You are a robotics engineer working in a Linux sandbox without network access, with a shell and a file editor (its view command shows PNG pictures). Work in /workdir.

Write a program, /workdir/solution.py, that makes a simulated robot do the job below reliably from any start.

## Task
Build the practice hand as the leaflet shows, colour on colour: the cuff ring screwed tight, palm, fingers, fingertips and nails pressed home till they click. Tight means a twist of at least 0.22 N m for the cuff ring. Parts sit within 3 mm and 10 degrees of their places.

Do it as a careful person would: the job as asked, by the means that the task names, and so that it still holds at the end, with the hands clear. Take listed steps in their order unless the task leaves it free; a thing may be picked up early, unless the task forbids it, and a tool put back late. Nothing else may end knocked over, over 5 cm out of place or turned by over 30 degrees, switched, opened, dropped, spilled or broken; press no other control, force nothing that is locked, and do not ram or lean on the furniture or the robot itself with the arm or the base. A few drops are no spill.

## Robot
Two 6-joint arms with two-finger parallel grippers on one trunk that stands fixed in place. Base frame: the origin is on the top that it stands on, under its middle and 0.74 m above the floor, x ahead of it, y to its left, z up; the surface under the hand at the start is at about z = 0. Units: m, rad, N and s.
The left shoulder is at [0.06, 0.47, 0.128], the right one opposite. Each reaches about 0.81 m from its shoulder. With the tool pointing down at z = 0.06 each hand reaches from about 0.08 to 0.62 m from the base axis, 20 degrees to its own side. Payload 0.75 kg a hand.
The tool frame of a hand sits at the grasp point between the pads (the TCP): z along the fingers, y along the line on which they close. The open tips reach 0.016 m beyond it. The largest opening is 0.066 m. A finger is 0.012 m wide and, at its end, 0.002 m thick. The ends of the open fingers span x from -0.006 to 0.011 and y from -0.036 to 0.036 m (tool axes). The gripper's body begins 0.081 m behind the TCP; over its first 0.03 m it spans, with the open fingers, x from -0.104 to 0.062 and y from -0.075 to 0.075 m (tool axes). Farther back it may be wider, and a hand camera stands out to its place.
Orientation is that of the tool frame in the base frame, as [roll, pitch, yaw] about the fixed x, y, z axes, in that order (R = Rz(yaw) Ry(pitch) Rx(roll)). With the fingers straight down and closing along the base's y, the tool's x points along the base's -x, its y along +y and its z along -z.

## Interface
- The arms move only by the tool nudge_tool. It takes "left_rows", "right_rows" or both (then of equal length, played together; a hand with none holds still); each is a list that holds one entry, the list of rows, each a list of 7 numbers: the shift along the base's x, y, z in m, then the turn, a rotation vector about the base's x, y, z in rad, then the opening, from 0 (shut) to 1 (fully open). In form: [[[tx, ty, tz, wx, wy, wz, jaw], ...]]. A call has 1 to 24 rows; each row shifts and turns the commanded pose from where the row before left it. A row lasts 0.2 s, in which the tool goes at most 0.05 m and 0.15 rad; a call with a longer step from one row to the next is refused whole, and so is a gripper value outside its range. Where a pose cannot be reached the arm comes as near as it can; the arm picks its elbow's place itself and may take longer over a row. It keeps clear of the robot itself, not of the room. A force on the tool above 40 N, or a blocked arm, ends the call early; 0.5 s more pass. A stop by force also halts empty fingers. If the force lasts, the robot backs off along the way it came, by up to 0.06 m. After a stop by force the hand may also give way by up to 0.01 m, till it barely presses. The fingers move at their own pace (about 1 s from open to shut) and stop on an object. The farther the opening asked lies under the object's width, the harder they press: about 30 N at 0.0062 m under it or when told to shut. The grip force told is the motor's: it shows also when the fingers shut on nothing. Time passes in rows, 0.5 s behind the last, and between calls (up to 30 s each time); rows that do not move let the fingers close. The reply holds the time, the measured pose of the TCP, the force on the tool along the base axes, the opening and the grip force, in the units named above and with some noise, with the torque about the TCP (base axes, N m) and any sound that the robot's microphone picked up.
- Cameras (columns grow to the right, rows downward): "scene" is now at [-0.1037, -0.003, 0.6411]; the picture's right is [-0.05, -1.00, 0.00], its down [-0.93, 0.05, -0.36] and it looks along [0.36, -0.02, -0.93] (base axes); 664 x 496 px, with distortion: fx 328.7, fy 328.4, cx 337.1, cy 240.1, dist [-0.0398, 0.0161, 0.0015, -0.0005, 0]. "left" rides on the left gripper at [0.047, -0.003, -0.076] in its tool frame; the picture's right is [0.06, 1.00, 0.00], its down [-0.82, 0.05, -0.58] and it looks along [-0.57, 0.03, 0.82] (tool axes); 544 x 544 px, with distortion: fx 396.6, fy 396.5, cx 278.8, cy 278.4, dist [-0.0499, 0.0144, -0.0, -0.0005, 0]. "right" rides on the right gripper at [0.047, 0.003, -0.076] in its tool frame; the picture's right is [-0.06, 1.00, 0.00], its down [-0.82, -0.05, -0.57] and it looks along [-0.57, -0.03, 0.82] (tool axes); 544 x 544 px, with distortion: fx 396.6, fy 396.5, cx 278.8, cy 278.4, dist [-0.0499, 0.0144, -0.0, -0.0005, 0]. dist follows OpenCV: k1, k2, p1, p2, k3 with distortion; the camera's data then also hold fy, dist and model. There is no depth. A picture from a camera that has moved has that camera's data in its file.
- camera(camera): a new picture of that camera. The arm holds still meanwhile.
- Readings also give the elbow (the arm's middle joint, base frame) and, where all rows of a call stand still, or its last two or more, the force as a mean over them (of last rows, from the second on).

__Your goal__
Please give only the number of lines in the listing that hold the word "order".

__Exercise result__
2